Após o choque causado pela dolorosa notícia de que uma brasileira sofreu estupro coletivo enquanto acampava com seu marido na Índia, surge uma faísca de esperança que figura como um marco nas conquistas femininas: a França tornou-se o primeiro país do mundo a assegurar constitucionalmente o direito ao aborto, consolidando uma legalização que já estava em vigor desde 1974.

A promulgação da medida pelo presidente francês, Emmanuel Macron, no Dia Internacional da Mulher, 8 de março, desencadeia reflexões cruciais.

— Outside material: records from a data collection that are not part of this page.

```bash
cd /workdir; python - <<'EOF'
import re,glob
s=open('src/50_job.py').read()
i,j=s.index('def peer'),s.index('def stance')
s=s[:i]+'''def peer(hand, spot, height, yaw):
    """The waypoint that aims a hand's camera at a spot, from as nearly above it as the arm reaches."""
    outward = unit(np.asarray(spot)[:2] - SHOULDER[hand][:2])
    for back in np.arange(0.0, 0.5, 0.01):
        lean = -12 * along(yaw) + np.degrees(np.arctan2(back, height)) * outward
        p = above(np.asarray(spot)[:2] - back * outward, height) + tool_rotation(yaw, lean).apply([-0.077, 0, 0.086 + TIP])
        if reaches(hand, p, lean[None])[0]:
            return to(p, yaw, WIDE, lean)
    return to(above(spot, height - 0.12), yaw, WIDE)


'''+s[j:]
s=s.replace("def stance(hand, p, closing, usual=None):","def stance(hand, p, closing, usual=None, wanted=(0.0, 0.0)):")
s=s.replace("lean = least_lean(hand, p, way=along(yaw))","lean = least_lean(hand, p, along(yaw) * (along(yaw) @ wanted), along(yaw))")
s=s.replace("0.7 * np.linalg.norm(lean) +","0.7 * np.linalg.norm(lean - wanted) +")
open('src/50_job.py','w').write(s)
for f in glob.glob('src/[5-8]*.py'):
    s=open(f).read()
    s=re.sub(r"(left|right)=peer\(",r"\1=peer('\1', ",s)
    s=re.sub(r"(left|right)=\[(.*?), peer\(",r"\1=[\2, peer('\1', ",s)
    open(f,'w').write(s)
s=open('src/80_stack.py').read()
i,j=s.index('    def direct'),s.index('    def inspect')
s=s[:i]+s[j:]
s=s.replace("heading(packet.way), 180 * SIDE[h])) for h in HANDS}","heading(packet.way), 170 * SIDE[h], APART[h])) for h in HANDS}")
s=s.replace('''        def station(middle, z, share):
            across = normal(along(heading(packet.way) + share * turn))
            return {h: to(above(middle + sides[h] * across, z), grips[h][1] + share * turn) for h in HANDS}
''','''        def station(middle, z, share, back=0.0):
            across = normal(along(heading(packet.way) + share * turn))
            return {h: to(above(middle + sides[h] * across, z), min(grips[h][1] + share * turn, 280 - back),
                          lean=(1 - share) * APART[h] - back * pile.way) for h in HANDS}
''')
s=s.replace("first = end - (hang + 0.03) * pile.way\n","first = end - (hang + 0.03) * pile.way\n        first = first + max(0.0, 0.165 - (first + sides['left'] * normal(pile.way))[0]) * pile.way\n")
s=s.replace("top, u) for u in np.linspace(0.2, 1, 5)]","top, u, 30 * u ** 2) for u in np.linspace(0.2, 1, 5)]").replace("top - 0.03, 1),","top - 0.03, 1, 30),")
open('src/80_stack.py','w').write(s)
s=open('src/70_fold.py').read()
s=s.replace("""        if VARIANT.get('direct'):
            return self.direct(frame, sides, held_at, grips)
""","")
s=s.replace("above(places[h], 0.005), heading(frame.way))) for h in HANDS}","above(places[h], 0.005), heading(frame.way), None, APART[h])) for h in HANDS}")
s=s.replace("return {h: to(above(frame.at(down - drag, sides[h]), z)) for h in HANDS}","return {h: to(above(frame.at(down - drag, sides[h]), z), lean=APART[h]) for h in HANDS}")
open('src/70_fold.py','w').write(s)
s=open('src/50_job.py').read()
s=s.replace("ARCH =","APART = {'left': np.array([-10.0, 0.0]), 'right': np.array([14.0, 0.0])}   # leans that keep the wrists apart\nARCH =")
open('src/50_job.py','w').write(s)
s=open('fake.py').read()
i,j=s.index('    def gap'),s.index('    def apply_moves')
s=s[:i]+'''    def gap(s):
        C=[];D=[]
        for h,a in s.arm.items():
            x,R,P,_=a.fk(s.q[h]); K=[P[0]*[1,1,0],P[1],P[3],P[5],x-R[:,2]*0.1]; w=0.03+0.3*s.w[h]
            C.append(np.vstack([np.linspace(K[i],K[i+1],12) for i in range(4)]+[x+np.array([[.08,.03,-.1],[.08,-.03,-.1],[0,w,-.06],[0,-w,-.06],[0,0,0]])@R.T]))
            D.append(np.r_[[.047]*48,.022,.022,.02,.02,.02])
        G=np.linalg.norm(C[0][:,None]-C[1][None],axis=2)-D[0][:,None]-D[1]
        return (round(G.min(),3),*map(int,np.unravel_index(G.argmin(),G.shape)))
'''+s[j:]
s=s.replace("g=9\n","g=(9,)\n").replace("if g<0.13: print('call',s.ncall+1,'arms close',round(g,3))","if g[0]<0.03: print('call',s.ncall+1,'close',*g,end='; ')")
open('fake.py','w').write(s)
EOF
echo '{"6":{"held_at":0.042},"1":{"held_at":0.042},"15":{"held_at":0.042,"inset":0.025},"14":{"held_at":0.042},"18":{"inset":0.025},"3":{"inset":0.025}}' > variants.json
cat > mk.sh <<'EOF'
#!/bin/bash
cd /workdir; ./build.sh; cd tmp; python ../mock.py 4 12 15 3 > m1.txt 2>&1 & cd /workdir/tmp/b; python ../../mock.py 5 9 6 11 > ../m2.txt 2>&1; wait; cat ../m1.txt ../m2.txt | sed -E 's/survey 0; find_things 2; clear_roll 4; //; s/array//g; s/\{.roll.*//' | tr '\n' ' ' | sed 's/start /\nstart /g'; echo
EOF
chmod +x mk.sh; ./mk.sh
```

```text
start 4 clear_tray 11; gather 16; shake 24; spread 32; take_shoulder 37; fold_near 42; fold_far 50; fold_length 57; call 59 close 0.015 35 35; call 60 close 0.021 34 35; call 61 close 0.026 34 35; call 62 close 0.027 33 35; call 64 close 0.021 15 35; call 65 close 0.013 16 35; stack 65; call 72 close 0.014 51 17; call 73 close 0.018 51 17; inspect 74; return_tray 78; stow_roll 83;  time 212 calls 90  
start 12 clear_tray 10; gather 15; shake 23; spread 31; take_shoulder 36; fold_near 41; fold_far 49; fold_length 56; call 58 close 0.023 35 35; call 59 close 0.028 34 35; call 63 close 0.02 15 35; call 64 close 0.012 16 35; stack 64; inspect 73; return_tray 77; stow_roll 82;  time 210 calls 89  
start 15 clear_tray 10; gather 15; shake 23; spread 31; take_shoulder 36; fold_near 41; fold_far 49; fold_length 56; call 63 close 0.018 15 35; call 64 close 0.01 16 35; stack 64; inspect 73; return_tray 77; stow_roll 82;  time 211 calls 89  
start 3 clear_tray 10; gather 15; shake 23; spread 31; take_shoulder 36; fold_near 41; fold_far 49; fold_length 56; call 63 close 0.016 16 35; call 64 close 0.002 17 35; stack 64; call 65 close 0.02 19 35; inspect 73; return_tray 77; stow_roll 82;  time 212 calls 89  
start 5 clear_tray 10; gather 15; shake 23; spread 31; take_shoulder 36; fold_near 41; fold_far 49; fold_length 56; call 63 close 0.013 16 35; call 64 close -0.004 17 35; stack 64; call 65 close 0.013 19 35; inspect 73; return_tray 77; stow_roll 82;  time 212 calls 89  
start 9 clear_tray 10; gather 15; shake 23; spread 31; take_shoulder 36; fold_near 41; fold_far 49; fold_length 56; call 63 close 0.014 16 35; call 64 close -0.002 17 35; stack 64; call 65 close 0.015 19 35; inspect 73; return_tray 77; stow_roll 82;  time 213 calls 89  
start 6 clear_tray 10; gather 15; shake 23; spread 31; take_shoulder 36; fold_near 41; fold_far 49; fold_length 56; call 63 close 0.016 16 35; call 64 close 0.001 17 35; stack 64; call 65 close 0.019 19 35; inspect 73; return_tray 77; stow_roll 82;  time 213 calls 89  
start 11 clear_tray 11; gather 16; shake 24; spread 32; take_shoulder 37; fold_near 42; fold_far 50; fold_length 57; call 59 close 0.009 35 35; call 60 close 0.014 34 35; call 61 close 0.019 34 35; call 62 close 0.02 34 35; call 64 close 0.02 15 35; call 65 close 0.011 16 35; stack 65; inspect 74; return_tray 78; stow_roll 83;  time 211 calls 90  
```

Dentre elas, emerge o debate acerca da questão do aborto no Brasil contemporâneo. A pauta vai além das esferas morais e religiosas, tratando-se de algo crucial para a saúde pública, demandando urgência, atenção e resolução.

A descriminalização do aborto assegura a independência da mulher em relação ao seu próprio corpo, proporcionando o direito à escolha de prosseguir, ou não, com uma gravidez indesejada, sem ser submetida à pressão do Estado ou da sociedade.

Sobre isso, essa cultura enraizada na sociedade e, sobretudo, na legislação que criminaliza o aborto, infringe o princípio da dignidade da pessoa humana, impondo um sofrimento físico e emocional à mulher que busca interromper a gestação.

Integralidade da saúde da mulher e o aborto ilegal

A Constituição Federal de 1988 consagra princípios fundamentais, entre os quais se destacam a dignidade da pessoa humana, a igualdade e o direito à saúde. Além disso, reconhece a importância da autonomia e liberdade das mulheres sobre seus corpos.

Nesse contexto, assegurar direitos que abrangem desde a interrupção voluntária da gravidez até a preservação da vida durante o parto e o puerpério torna-se crucial para garantir a integralidade da saúde das mulheres.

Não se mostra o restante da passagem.